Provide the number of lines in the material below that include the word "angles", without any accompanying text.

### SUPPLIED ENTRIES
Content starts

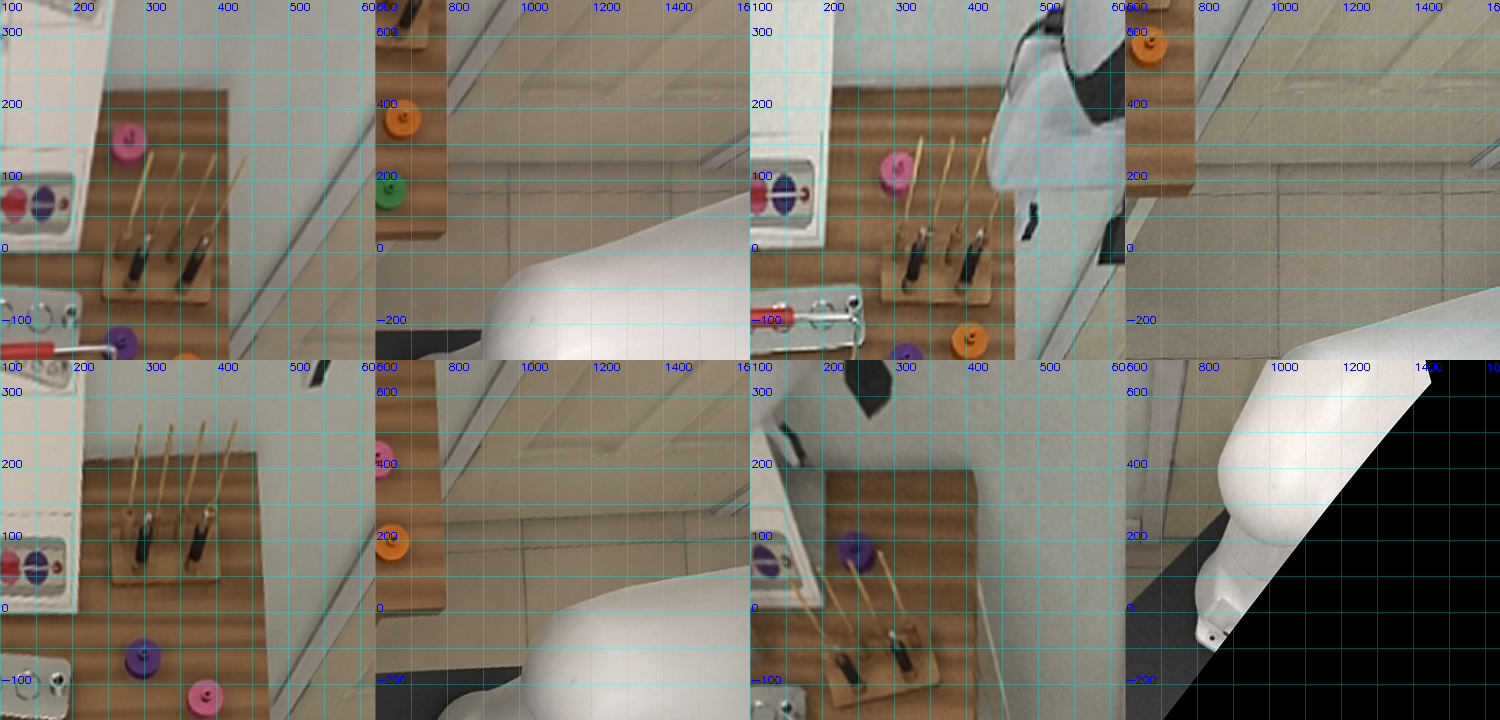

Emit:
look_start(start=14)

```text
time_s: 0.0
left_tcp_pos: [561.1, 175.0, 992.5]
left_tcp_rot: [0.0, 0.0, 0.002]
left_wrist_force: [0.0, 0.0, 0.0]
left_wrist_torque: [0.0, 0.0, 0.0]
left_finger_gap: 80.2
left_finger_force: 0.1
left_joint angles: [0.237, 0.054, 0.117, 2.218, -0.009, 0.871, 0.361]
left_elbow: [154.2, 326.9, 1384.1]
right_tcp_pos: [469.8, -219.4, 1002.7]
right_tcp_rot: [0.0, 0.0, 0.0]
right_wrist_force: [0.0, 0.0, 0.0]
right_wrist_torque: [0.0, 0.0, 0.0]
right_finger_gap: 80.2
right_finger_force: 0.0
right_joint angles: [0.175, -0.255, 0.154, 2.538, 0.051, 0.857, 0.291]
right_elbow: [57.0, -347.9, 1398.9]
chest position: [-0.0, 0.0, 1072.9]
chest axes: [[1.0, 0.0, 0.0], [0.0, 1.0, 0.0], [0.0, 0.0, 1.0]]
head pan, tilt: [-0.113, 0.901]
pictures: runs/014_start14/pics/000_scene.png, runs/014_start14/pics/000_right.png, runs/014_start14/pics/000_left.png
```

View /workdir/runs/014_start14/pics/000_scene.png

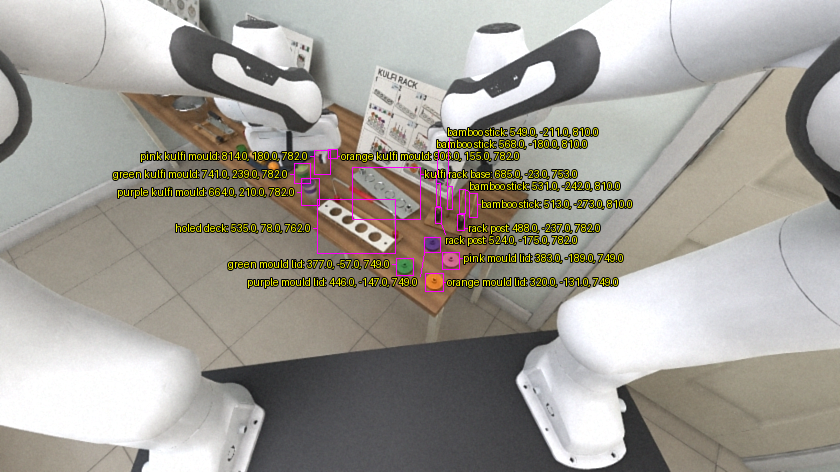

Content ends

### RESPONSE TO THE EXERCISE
2